Practice Fusion, founded in 2005, claimed in its press release to have doubled both its monthly active user base of medical professionals and its patient population between 2012 and 2013. The company claims to reach “a community of 150,000 medical professionals serving 65 million patients.”

The prospects for the free model that Practice Fusion uses are still up in the air. Doctors might question whether they want ads, unobtrusive as they are at the bottom of the screen, to compete for their attention when they’re entering patient data. Data, by the way, might prove to be the real revenue generator for Practice Fusion. In June the firm launched Insight, an analytics product offering a population-level view of diagnoses, prescribing patterns and other information. It’s a model worth watching. If Facebook and google can build businesses on data, maybe Practice Fusion can, too.

The SK&A figures show just how fragmented the outpatient EMR/EHR market is. The top 10 vendors accounted for only 64.8 percent of attestations, leaving about 35 percent of the market to the “other” category.
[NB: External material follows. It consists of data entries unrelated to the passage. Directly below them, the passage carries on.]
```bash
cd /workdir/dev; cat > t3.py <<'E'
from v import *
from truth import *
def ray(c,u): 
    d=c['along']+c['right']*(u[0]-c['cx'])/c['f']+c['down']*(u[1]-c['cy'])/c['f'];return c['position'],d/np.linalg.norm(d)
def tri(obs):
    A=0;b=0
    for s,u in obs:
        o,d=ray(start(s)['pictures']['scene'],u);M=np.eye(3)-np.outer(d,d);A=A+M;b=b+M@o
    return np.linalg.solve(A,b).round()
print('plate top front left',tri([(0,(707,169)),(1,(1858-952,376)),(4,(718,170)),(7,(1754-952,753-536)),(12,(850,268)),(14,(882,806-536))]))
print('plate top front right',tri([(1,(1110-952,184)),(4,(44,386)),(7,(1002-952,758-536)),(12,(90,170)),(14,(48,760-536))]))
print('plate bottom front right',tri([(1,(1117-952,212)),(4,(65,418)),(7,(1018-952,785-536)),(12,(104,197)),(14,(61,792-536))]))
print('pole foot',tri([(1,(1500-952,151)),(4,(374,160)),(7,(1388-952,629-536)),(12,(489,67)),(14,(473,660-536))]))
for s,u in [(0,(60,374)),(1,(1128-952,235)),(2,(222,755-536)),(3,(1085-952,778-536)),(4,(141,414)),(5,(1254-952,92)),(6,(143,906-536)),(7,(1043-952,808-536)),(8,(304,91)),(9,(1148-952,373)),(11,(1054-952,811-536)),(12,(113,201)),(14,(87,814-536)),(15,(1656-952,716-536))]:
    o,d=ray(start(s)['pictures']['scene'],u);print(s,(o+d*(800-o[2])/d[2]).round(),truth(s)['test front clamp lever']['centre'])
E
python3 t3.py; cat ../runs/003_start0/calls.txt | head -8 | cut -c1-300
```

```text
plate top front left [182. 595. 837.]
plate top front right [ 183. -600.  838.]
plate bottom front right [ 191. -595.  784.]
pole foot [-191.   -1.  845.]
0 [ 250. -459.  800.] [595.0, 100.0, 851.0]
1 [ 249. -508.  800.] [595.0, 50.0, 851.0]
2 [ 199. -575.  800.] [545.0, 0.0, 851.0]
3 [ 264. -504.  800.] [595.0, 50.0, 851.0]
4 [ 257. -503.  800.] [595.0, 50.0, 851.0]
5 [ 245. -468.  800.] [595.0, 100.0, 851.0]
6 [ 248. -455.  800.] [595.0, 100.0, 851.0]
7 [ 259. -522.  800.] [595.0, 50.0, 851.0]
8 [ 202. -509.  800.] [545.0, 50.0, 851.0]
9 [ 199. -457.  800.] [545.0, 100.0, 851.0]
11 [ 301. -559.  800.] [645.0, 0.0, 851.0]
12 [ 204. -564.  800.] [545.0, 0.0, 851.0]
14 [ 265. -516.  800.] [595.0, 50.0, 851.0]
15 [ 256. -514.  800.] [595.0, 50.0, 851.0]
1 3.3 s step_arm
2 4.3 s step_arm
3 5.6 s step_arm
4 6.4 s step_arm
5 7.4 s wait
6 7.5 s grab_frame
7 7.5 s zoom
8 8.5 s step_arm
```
By Software Advice’s count, 560 firms logged at least one meaningful use attestation.

Eager to steal share are firms like Irvine, Calif.-based Kareo Inc. It launched its own free, cloud-based EHR in February based on technology acquired from San Mateo, Calif.-based Epocrates Inc. The firm reported in June that 4,000 providers had signed on, with a third of them moving from another EHR.

Of course, ambulatory adoption is only part of the EMR story.

Epic is No. 1 among the nearly 3,000 hospitals that have received federal incentives for using complete electronic records systems, according to Modern Healthcare. The company holds a 19.6 percent share, followed by Computer Programs and Systems Inc. with 15.5 percent, Meditech with 14.1 percent and Cerner with 11 percent. The late-May report was based on numbers from CMS and the Office of the National Coordinator for Health Information Technology.

The inpatient market is far less fragmented than the outpatient space. The top 10 companies control 92 percent of share, according to the report.

No matter how you count share, the EMR space will continue to be hypercompetitive because of the dollars at stake. The market amounted to $20.7 billion in 2012, up 15 percent from 2011, according to the research firm Kalorama Information.